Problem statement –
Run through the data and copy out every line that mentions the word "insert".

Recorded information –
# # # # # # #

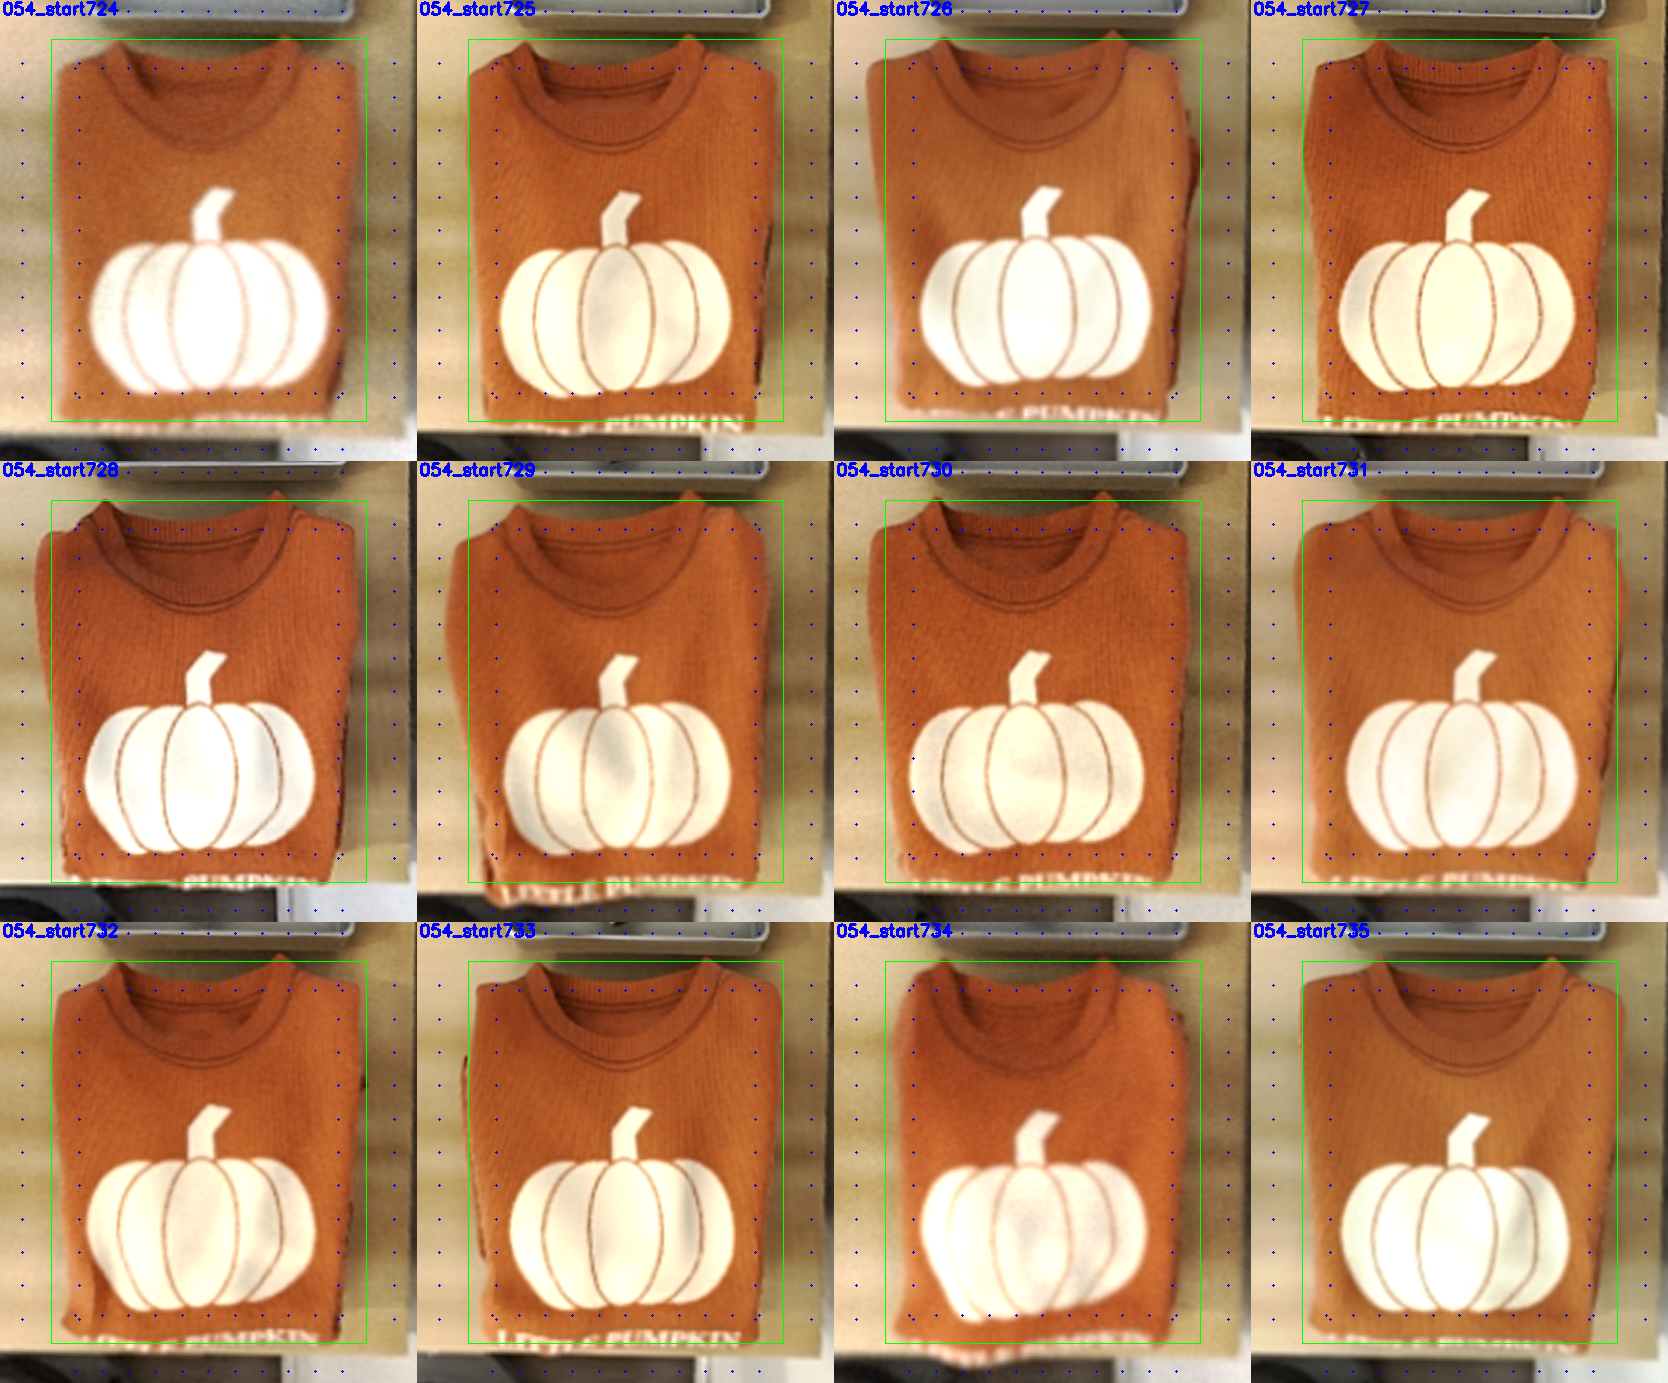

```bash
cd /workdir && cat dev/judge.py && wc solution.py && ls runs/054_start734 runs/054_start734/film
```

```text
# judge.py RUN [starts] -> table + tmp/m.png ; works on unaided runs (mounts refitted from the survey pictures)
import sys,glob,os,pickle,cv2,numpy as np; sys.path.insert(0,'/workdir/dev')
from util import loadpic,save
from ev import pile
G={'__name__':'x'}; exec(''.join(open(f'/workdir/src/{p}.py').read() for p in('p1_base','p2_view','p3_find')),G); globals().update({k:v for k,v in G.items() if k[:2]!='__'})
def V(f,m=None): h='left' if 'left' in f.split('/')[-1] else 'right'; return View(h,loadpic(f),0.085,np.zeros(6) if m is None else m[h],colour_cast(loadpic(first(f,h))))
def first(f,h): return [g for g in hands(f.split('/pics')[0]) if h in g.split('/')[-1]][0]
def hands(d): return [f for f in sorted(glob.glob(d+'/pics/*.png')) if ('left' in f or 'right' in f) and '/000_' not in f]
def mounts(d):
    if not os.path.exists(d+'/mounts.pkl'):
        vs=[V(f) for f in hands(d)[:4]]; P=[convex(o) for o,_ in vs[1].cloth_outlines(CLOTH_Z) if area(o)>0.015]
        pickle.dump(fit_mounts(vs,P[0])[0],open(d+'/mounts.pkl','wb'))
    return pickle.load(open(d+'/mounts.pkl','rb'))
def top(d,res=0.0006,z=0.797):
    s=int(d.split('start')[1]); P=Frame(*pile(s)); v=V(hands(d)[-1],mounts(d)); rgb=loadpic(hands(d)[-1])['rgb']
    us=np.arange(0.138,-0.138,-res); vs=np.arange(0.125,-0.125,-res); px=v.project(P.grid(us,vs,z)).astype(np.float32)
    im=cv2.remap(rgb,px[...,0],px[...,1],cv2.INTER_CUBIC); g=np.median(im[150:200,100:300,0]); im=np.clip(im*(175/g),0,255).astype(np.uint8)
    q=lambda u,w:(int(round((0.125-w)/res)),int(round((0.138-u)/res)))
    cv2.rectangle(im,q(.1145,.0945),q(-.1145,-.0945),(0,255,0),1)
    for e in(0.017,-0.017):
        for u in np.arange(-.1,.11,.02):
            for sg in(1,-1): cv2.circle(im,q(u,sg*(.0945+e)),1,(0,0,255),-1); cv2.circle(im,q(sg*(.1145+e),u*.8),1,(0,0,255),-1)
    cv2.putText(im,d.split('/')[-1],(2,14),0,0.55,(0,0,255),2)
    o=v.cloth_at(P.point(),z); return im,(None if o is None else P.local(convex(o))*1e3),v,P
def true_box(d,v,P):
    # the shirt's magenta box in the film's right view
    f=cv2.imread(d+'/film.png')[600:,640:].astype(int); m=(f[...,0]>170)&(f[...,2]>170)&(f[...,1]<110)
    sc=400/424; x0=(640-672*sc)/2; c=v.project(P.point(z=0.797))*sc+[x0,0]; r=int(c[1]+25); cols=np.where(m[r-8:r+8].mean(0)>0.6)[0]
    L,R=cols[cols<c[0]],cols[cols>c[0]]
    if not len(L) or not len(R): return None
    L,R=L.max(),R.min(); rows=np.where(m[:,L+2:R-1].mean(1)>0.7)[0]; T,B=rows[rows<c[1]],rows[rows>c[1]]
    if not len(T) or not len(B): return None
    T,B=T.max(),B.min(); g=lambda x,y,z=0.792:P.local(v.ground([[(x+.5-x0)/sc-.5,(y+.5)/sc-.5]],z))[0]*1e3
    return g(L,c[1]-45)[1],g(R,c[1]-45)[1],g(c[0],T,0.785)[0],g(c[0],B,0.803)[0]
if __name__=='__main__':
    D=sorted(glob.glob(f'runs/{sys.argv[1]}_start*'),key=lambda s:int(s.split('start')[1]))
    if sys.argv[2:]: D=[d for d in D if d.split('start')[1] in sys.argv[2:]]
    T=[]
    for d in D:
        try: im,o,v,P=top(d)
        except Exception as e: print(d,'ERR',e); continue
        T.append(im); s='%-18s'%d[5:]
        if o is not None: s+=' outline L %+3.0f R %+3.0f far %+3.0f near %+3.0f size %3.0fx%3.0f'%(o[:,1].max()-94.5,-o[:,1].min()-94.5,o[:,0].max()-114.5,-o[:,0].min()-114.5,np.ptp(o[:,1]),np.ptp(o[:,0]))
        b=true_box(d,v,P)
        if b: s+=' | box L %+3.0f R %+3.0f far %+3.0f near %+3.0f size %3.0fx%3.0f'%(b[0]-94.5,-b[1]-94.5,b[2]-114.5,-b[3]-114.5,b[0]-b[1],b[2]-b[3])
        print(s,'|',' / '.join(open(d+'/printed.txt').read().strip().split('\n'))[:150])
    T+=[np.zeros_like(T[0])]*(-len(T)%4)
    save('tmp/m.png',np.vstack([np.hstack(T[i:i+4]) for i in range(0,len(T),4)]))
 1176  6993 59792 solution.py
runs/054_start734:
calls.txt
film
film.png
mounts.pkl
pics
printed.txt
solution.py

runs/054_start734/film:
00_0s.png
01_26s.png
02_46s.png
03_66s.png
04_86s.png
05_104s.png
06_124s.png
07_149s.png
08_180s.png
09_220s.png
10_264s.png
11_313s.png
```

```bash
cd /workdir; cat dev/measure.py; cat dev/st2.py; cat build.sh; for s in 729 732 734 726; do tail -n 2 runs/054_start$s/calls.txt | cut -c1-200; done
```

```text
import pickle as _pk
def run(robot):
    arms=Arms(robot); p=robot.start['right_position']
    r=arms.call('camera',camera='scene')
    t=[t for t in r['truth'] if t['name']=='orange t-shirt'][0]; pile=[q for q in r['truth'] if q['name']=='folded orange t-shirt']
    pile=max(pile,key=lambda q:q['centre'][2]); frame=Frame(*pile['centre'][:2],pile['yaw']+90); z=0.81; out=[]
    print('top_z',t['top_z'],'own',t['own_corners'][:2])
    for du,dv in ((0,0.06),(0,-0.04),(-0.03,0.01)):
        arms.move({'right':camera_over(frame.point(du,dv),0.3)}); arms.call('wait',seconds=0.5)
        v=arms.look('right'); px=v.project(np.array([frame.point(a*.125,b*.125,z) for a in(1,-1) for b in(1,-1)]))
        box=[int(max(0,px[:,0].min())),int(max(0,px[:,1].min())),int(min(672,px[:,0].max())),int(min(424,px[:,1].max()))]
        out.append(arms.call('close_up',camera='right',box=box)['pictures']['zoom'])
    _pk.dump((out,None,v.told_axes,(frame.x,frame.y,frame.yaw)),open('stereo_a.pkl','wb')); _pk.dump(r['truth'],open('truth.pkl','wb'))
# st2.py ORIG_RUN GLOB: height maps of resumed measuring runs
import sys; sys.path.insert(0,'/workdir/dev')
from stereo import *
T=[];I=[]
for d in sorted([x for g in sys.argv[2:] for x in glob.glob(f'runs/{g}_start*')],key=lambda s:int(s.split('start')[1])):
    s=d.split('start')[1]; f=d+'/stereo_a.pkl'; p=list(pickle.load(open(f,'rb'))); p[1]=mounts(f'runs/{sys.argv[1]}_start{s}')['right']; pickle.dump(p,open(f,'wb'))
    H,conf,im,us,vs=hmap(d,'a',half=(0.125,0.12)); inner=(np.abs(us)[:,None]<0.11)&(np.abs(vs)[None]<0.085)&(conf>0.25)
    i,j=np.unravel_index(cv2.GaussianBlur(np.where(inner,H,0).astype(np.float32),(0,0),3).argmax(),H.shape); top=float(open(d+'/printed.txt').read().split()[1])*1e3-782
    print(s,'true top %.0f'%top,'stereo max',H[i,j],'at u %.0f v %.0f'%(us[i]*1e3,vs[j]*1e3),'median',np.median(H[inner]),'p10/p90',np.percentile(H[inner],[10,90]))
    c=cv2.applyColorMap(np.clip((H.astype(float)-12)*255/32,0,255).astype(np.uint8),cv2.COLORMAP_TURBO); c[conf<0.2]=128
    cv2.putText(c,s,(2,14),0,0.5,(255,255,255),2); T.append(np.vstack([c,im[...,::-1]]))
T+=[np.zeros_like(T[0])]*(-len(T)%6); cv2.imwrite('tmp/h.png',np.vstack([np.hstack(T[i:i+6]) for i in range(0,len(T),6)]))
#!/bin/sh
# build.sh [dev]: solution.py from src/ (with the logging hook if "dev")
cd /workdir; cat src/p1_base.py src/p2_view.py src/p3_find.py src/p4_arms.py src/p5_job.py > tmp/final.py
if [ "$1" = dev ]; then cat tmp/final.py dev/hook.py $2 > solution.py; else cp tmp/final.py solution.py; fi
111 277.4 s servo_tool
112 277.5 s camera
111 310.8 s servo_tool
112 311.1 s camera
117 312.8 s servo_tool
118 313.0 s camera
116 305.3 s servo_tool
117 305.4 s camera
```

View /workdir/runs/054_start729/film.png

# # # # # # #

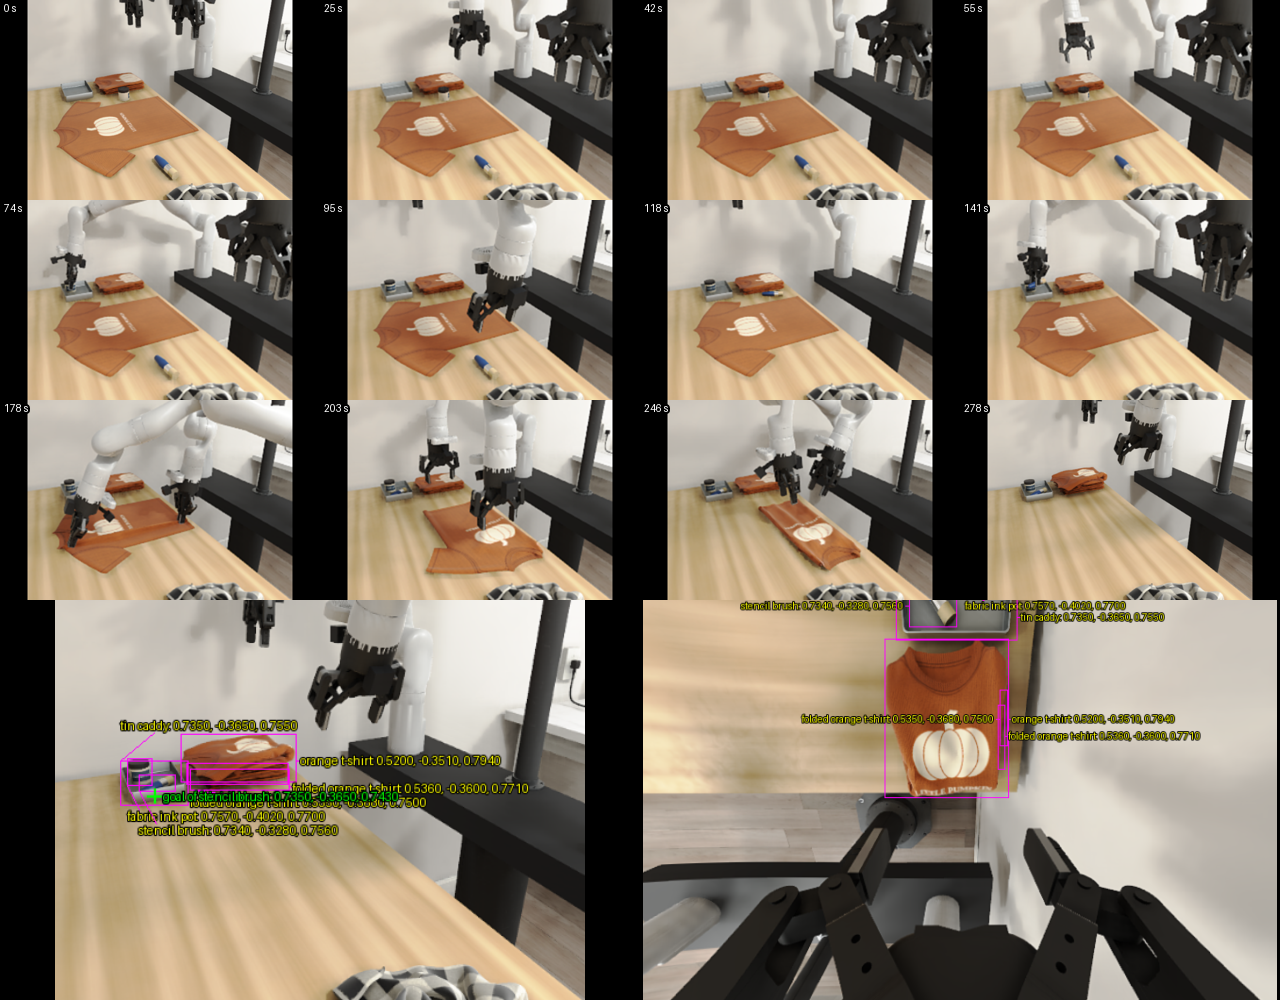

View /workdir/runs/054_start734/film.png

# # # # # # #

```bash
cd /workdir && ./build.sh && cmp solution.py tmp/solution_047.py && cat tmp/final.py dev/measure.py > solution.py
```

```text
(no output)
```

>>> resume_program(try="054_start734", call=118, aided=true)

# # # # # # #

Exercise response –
import sys,glob,os,pickle,cv2,numpy as np; sys.path.insert(0,'/workdir/dev')
import sys; sys.path.insert(0,'/workdir/dev')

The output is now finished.